I am the target audience for these comic book superhero movies. I’m a 24-year-old male willing to spend $10+ on a movie featuring characters from comic books originally made with teenagers in mind. I took the bait after The Avengers and started delving into the world of comics: the panels, the trade paperbacks, the graphic novels, the convoluted continuities, the oh-so-temporary terminations of main characters. And I’ve been hooked ever since.
But I loved movies first, so when I go to a superhero movie, I’m watching it as a film first and a comic book adaptation second. Sometimes my affection for the source material colors my feelings about the movie. Take, for example, The Amazing Spider-Man 2, which is based on one of my favorite Spider-Man stories. Funnily enough, I can’t say which story it is, because that’s a spoiler all its own. That sentence is probably a spoiler itself for those well-versed in Peter Parker’s history. Whoops.
Peter Parker, played again by Andrew Garfield, is Spider-Man, of course (Crap, is that a spoiler? WHAT ISN’T A SPOILER???), and his girlfriend is Gwen Stacy, played again by Emma Stone. The chemistry between the two stars is again the best part of the movie. There’s some good action involving an underused Jamie Foxx as the villain Electro and the terrific Dane DeHaan as Peter’s old friend Harry Osborne. Also, the scenes of Spidey swinging through the city have never been so exhilarating. But the movie rests on the relationship between the stars, which makes for underserved secondary characters and rushed plot points. However, seeing as the original Amazing Spider-Man comics depended a lot on the soap opera-ish relationship between Peter and Gwen, I was satisfied.
Chemistry of a different kind is at the heart of Captain America: The Winter Soldier. This time the formula is the combination of precise action and political intrigue to form one explosive Marvel movie, the best one without the word “Avengers” in its title since Iron Man. Chris Evans returns as the titular Cap, still adjusting to civilian life in the 2010s when the also titular Winter Soldier appears and starts causing havoc. (SPOILER ALERT: Captain American is not the Winter Soldier. I know, it’s confusing.) Cap teams up with the Black Widow (Scarlett Johansson) to find the Winter Soldier and to figure out how to fix the chaos that his appearance sets in motion. This gives Marvel their best chance yet to showcase Evans’ relatable soulfulness and Johansson’s sassy pluck.
Winter Soldier is also the first Marvel movie since Iron Man to actually be about something, or at least something more than simply the battle between good and bad/evil/corrupt. I don’t mean to say that battle is insignificant, but superhero stories have potential to be so much more.
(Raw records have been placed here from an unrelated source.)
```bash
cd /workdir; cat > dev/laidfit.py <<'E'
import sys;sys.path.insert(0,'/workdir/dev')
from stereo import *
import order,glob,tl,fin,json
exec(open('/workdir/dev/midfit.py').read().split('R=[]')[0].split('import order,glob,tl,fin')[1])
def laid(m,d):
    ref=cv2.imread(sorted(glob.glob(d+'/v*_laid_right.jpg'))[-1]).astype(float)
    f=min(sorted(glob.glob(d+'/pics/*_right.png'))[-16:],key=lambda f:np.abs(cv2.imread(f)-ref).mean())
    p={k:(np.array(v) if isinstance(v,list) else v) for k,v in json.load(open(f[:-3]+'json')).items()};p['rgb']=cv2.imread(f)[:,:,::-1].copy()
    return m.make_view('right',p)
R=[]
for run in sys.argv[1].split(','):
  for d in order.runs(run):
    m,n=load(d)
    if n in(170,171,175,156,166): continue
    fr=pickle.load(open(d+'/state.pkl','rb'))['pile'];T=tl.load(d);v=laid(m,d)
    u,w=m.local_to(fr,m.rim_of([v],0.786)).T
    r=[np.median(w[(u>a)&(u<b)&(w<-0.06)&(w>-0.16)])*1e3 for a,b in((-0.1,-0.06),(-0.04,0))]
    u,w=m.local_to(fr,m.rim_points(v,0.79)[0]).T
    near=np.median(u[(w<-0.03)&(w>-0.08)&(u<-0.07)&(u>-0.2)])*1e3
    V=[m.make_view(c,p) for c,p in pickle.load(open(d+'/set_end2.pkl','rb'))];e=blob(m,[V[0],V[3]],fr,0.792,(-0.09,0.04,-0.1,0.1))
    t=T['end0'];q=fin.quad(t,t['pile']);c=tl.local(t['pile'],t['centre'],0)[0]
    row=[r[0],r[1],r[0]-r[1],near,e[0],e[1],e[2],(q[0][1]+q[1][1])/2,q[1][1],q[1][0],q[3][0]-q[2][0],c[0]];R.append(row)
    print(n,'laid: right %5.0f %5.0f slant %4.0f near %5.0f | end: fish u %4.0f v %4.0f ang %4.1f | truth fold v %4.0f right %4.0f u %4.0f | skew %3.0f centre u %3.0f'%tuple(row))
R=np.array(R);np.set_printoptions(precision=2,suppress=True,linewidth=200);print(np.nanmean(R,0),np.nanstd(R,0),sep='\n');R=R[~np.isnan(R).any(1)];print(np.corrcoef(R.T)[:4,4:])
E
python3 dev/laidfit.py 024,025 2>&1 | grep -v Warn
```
Marvel takes the Winter Soldier story and provides an uncanny analog for the complications of drone warfare and unrestricted surveillance à la the NSA, demonstrating some of the boldness The Dark Knight Rises exhibited targeting the Occupy movement in 2012. I like my comic book movies to have good action and strong characters, and I like my comic book movies to have deeper significance. Give me a movie with all three, and I’ll love it.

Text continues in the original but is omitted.